説明: SCP-6000は2° 9' 47.1816'' S,55° 7' 35.9328'' W(ブラジル連邦共和国、アマゾン熱帯雨林内)に位置する大規模次元突出です。SCP-6000は財団の知るクラス-W転移ゲートウェイ(俗に「道」と呼ばれる)の中では最大の大きさを持ちます。SCP-6000は現在北東端から南西端まで19キロメートルありますがその直接的影響を受けているエリアは大幅に広く、SCP-6000の周囲8キロメートルが暫定的に進入禁止区域に指定されています。
SCP-6000は不定の速度で拡大しており、その存在は進入禁止区域内の動植物に負の影響をもたらしています。この影響の強度はSCP-6000の拡大に比例して強くなり、それにともない進入禁止区域もより広くなります。
SCP-6000-A、近接写真。ホバーで拡大。
SCP-6000-Aは蛇に類似する知性体です。SCP-6000-AはSCP-6000の予備調査の際に進入禁止区域内で発見されました(補遺6000.2参照)。発見時点では昏睡状態であり、ヒトの死体に囲まれていました。SCP-6000-AとSCP-6000の関係性は調査中です(補遺参照)。

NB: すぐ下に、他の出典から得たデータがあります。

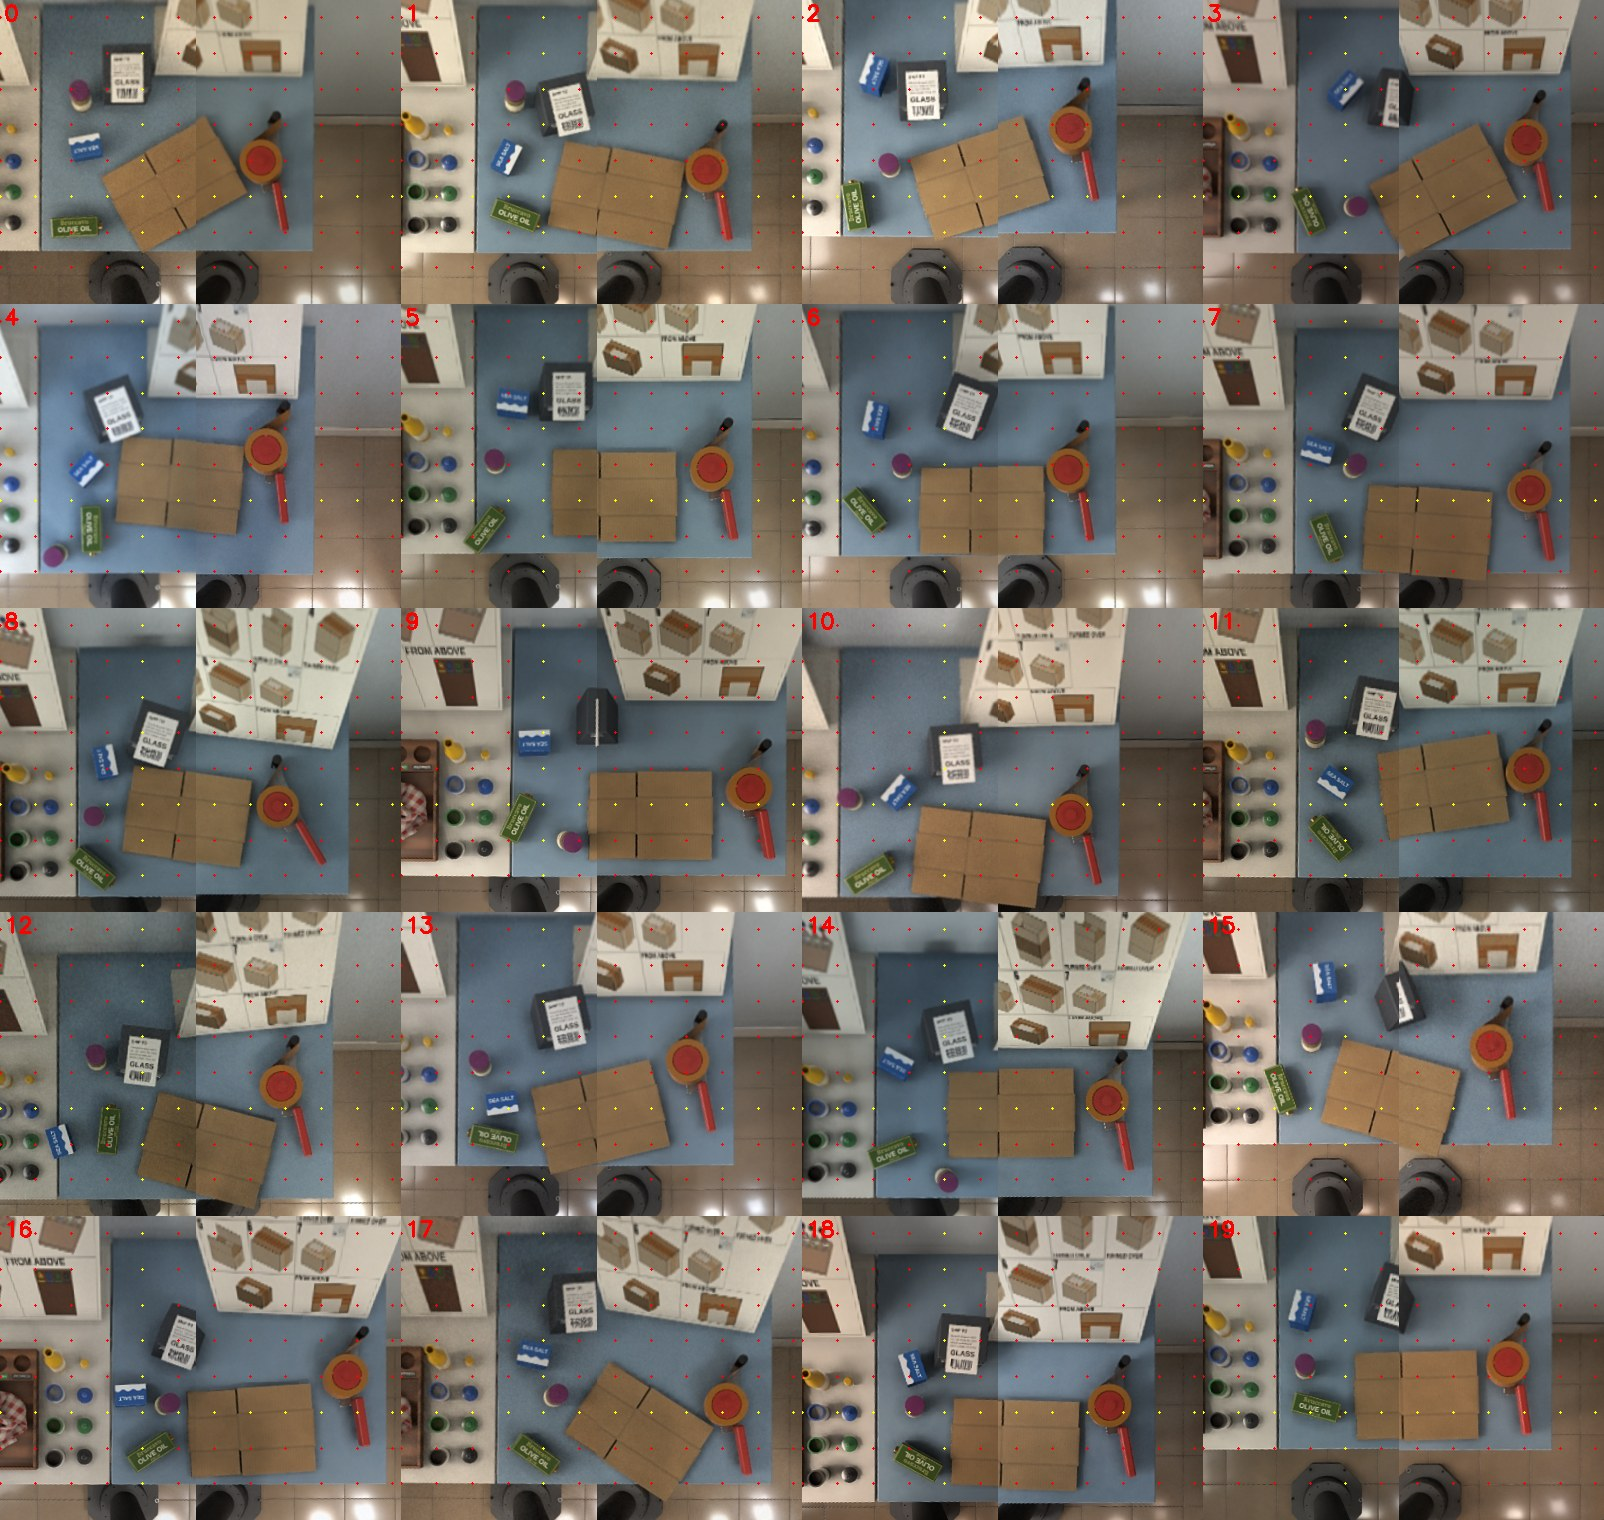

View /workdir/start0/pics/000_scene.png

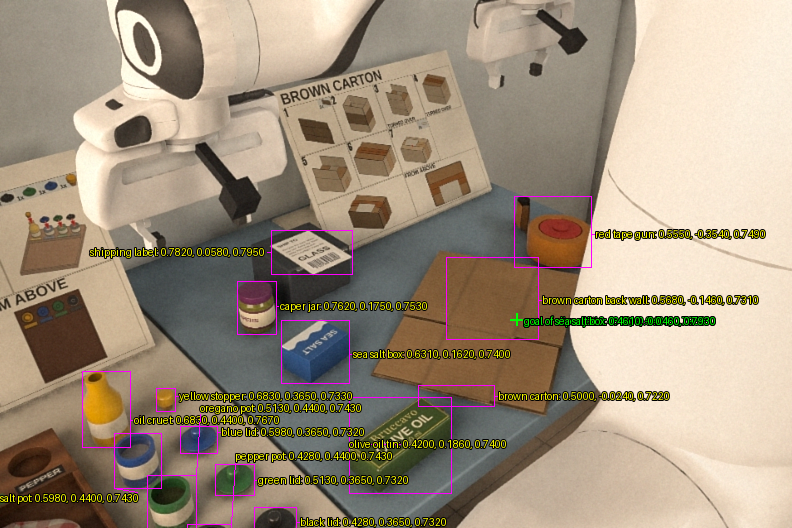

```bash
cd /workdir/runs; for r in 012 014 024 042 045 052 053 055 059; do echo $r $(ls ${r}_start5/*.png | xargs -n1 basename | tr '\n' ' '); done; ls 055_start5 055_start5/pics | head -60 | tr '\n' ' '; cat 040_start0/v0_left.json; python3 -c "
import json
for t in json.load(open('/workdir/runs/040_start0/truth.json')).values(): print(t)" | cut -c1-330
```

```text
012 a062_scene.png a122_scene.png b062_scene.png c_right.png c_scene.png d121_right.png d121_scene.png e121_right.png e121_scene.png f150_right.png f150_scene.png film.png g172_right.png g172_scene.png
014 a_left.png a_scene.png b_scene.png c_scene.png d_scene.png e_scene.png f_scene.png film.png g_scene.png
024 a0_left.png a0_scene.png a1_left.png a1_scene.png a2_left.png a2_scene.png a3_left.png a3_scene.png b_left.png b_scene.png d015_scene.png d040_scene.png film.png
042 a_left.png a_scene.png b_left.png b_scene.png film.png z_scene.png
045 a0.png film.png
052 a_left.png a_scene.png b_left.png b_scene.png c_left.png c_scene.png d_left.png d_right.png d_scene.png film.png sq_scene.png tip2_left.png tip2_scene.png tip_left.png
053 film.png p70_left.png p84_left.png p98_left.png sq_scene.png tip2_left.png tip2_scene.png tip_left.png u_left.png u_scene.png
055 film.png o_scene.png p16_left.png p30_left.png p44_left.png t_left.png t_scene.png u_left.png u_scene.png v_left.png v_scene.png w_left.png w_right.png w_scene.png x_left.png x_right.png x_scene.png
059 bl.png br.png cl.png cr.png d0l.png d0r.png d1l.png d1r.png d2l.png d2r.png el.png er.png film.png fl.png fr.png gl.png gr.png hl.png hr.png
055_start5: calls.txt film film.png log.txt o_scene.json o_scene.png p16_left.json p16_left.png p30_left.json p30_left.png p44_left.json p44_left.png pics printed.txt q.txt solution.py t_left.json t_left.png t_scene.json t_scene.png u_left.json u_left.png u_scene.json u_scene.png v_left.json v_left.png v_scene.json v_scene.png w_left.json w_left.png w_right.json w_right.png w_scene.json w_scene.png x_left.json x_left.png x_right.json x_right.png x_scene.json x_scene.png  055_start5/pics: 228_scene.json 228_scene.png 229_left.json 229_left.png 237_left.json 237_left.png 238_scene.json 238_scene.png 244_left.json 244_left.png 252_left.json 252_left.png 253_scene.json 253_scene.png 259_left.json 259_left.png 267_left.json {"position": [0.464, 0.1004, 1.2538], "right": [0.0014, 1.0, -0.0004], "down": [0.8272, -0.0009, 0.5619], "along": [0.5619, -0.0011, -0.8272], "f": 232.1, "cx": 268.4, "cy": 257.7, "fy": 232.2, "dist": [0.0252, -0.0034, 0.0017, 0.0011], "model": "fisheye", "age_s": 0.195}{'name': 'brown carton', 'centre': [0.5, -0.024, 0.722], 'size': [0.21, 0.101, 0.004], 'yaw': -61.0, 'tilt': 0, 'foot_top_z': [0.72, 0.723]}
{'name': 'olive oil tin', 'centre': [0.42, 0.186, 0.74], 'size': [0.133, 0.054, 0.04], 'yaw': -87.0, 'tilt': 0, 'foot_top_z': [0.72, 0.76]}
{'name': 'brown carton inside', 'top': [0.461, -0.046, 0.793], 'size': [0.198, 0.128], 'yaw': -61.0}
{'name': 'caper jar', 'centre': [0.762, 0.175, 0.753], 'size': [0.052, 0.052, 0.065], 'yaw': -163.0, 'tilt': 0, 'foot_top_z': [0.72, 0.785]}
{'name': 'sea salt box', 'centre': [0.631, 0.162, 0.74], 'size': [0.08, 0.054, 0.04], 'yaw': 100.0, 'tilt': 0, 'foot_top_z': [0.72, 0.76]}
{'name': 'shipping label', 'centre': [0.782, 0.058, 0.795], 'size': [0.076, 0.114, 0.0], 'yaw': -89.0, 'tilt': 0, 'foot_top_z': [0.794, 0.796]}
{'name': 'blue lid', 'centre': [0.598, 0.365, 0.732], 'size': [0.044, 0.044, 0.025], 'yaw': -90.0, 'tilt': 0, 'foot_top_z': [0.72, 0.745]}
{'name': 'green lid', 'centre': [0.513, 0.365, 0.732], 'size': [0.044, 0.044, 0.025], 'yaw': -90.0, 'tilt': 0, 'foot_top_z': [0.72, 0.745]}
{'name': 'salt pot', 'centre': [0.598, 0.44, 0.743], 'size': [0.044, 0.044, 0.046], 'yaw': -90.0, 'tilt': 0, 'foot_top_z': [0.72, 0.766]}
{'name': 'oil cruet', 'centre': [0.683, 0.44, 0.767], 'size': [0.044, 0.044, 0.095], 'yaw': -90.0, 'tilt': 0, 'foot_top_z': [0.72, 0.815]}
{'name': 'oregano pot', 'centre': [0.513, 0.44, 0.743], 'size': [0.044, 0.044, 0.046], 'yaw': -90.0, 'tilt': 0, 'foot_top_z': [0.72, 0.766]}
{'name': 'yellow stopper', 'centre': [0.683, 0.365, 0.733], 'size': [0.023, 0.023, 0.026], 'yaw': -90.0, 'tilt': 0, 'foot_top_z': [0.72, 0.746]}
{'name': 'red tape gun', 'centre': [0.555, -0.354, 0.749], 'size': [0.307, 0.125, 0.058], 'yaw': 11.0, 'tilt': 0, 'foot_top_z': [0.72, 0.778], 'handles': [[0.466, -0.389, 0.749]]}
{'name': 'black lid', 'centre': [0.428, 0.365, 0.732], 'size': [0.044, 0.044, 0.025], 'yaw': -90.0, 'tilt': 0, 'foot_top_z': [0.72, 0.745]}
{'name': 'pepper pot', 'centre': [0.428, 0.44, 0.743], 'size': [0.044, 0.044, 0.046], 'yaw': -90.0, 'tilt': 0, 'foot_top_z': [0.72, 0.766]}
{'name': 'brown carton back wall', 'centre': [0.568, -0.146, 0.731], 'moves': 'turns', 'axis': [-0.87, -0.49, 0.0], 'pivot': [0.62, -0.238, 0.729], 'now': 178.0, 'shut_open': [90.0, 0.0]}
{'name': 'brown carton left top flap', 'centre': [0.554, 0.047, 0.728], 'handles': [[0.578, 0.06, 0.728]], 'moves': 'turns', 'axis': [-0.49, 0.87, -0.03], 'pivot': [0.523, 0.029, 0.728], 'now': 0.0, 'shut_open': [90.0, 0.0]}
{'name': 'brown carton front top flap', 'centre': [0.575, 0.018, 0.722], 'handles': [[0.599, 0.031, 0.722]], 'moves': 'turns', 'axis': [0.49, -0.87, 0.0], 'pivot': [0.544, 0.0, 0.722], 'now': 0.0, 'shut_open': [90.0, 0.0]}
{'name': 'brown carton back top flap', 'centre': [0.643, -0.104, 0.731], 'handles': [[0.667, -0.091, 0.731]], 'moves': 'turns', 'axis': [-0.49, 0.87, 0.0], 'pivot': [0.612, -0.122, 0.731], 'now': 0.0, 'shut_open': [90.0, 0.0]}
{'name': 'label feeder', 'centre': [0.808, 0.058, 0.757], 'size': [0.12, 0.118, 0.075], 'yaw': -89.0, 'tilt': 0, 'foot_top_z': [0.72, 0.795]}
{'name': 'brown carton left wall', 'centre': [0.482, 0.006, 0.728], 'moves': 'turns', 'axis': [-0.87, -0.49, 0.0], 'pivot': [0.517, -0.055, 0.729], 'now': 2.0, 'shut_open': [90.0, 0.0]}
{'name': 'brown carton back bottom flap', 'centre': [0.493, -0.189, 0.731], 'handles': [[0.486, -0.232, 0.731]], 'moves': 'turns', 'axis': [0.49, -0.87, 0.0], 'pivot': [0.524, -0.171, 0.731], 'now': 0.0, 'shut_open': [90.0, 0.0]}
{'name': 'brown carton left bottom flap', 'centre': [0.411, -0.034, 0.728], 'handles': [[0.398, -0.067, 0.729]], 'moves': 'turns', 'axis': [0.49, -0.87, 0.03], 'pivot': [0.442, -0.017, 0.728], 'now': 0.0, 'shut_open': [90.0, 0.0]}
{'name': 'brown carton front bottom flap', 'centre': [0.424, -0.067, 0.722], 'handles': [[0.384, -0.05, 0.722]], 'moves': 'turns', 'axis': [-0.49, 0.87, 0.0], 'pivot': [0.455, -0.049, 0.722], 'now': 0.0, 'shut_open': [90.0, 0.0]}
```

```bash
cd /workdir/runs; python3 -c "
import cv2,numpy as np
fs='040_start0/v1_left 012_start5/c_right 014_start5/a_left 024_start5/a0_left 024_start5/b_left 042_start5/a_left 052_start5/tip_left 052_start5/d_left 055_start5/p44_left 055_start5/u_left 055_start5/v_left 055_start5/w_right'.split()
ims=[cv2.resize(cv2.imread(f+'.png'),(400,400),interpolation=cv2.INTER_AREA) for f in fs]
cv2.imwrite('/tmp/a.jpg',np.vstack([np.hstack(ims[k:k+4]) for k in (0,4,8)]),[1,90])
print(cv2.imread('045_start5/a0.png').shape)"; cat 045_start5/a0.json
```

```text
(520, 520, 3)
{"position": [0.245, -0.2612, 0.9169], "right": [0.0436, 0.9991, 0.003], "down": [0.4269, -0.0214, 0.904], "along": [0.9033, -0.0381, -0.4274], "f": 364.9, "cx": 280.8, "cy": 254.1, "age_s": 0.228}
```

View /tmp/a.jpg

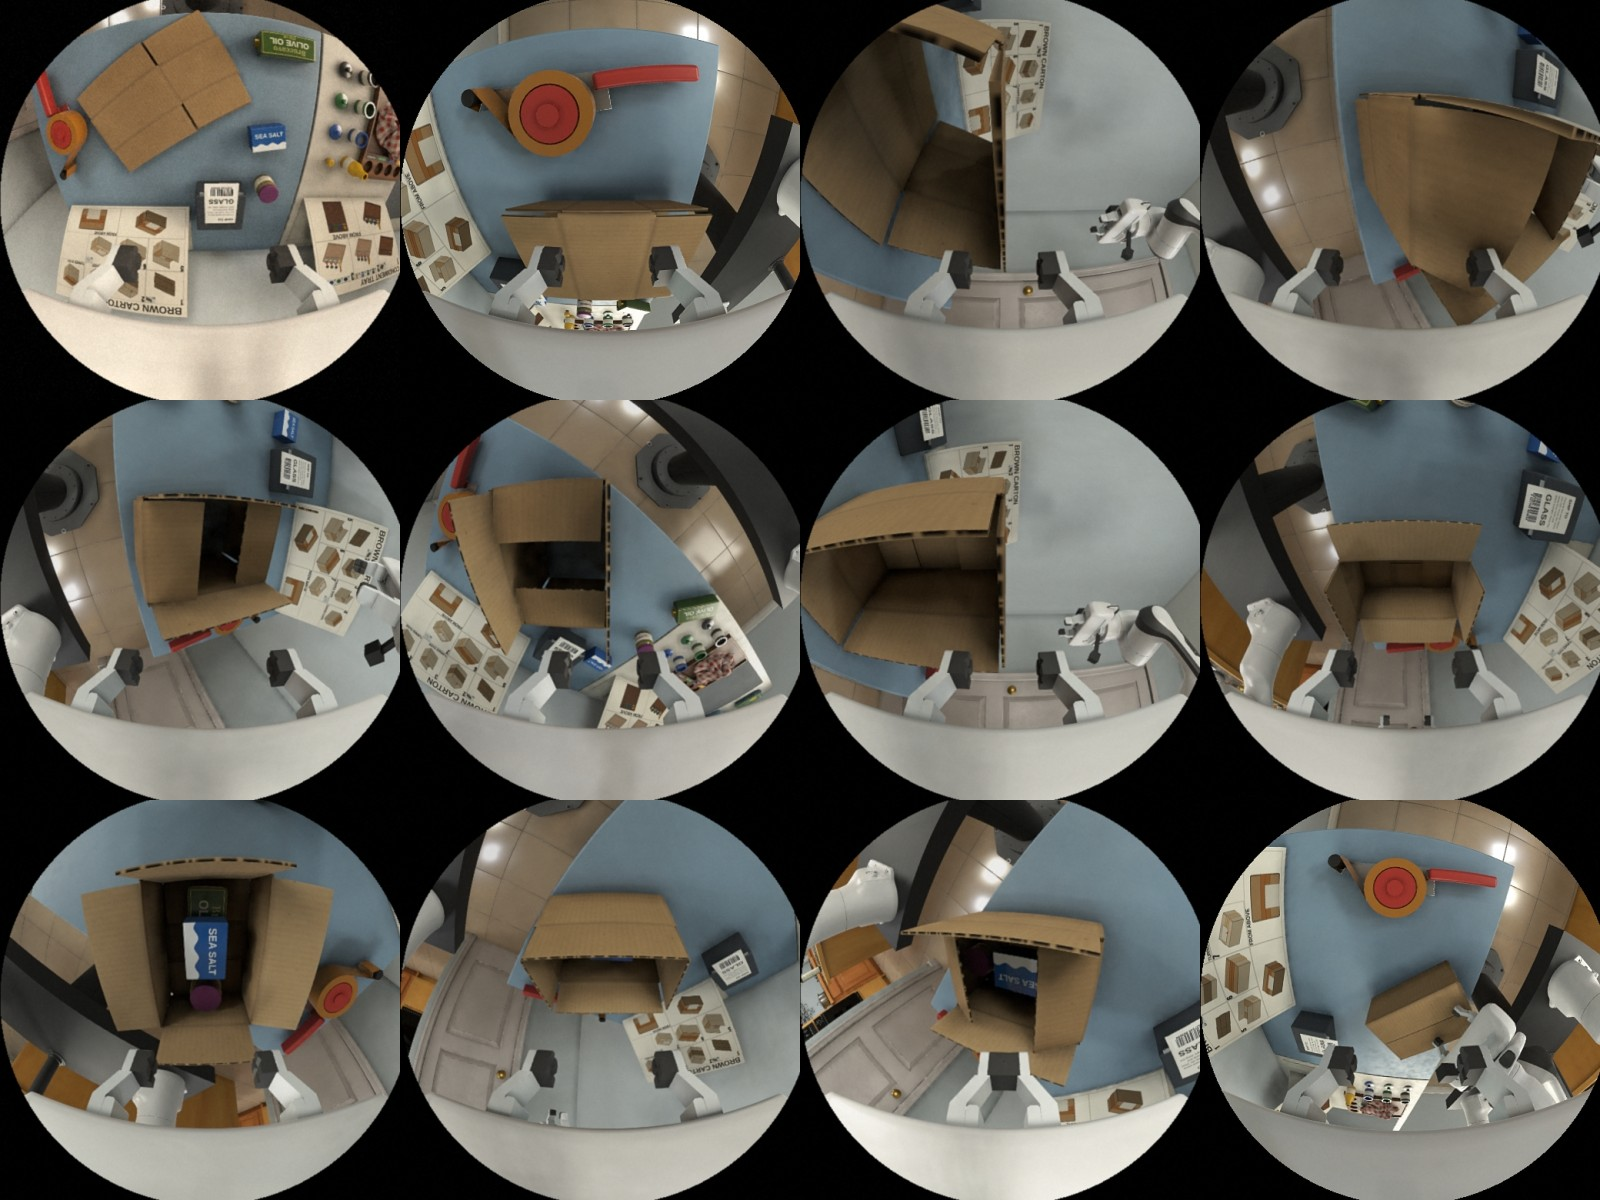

SCP-6000は基底現実と「放浪者の図書館」として知られる異空間を接続しています。財団が放浪者の図書館と初めて接触したのは1955年のことですが、種々の証拠は放浪者の図書館が遅くとも有史時点から人類文明の発展に対して重大な役割を果たしていたことを示唆しています(補遺6000.1参照)。
SCP-6000は2030年の夏至(12月21日)に出現しました。アマゾン熱帯雨林の衛星監視映像が突如として巨大な可視異常を映し出し、調査のため当該地域に偵察部隊が送り込まれました。
補遺6000.1
放浪者の図書館概要
Nx-001、1955年ごろ。写真はやや傷んでいる。
Nx-001に指定される放浪者の図書館は、巨大な図書館で構成される外次元Y-空間です。その大きさ及び境界は未知であり、収蔵している本、論文、エッセー、その他メディアや情報は潜在的には無限です。噂されるところではあらゆる知識を網羅しているとされますが、特に奇跡や魔術に集中しているとされています。放浪者の図書館は1955年、「蛇の手」として知られる要注意団体が不注意からその所在を財団エージェントに漏らしたことにより、財団の知るところとなりました。
放浪者の図書館は「司書」により維持管理がなされています。司書はそれぞれ大きさ・形状は異なりますが、典型的にはNx-001の業務または防衛に特化して大規模な改造のなされたヒト型生物が務めています。図書館の規則を破ったものは司書に変えられ、労働により債務を弁済させられます。これは多くの財団職員にも発生してきました。
Nx-001はGoI-014、「蛇の手」と密接な関係にあります。Nx-001は比較的安全な場所であるため、蛇の手により集会場や作戦時の立ち寄り場所として用いられていることが知られています。財団とGOCによる図書館への侵入が数多く試みられましたが、ほとんどは失敗に終わっています。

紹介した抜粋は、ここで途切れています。